The late respected photographer Santu Mofokeng says this as a preface to his photographs: “We carry around within us images of tenant families or yokels as we sometimes refer to them. We think we know their plight: low wages, long working hours and inadequate working conditions to mention a few of the less contentious laments. Their life of hardship passes heedlessly away from the glare of television and the print media.”


There were also the “swervers” or trek folk, coloureds who travel around the Karoo on donkey carts still, all their possessions in the cart with them. They do odd shearing jobs, but live on the edge, sleeping in the veld, dispossessed of their land in the distant past.


Then there’s Fietas, an area just west of the Johannesburg city centre that was settled from the turn of the century by Malay and coloured people. It wasn’t long before Chinese, African and Indians settled in the vibrant suburb. Fourteenth Street became the shopping mecca of the town, with people coming from Pretoria to do their shopping there. But that’s what was its downfall – it was too successful and was rezoned, under the Group Area Act, as a white area, and from 1964 to 1978 the people of Fietas were moved out. Homes and shops were demolished but like a similar area in Cape Town, District Six, it has been left as a wasteland for decades, with only a few new homes going up.

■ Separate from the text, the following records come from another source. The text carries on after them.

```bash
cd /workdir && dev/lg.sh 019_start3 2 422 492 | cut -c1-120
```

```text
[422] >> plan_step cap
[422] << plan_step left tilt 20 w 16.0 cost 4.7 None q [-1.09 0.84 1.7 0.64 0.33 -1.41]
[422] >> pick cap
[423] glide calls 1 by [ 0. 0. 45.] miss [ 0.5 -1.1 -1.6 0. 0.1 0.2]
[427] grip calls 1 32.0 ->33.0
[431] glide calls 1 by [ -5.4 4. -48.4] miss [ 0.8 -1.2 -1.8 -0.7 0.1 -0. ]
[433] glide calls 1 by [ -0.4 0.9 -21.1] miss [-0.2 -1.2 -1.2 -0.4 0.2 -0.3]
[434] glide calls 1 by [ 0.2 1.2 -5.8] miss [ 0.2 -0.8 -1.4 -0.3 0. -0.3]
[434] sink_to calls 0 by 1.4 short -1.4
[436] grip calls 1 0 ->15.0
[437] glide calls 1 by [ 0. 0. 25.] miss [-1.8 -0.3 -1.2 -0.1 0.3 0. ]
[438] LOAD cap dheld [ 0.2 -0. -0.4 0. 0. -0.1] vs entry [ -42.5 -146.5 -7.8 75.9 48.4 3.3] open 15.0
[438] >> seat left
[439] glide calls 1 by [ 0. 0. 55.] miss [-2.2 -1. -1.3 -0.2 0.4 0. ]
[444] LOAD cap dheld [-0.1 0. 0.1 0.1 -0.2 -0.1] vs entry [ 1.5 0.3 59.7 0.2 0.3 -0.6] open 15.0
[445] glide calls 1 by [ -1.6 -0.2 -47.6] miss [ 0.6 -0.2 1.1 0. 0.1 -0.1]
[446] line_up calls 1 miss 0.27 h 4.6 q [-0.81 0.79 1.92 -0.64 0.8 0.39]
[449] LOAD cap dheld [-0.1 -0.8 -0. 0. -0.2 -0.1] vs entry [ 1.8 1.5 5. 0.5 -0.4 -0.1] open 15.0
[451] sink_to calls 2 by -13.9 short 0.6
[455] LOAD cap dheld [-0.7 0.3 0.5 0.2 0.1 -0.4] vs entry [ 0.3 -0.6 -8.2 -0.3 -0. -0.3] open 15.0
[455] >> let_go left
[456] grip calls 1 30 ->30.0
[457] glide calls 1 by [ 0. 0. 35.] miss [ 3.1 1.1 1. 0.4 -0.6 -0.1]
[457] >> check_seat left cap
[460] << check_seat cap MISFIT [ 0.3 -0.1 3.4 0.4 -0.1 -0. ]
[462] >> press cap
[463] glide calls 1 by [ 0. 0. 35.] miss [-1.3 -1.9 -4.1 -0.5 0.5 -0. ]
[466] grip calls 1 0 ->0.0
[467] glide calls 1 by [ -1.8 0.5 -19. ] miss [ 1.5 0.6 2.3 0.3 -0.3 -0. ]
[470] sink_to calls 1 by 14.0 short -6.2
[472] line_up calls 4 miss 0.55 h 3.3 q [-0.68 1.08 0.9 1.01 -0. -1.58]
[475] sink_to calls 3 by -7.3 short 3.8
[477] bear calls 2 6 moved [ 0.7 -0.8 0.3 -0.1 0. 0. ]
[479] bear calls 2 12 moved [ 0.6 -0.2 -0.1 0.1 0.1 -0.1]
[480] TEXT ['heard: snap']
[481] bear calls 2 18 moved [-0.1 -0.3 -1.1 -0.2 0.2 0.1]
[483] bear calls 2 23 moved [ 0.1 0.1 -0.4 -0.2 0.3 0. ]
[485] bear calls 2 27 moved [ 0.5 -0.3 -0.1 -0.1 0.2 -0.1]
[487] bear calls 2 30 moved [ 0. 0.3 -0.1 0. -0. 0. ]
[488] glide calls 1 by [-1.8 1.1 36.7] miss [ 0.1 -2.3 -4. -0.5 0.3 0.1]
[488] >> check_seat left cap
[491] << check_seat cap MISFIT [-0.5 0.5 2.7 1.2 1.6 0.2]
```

A decade prior to this, the apartheid government sent in the bulldozers to Sophiatown, some 10km north-west of the Joburg city centre. By 1963 all that remained of this vibrant but often violent suburb were a few churches, a school and a house. A new white working-class suburb grew up from the rubble, called Triomf, meaning “triumph” in Afrikaans. In 2006 the suburb was renamed Sophiatown. It had been home to poets, writers and singers like Dolly Rathebe and Dorothy Masuka.


Restitution of land rights


Blacks were forced to give up more than their land and possessions – they gave up their freedom, to be enslaved for the next 81 years, until democracy dawned in 1994.


The 1994 Restitution of Land Rights Act was passed to allow those who had had their land taken away with the 1913 act to apply to get their land back. And so the long and difficult process of returning land to those South Africans who had been wronged began, and continues today.


Bushmen and Khoi people, who were the original owners of South Africa, were of course excluded from the 1913 restitution because they were dispossessed of their land a century or two beforehand.


The land issue will probably never be finally resolved.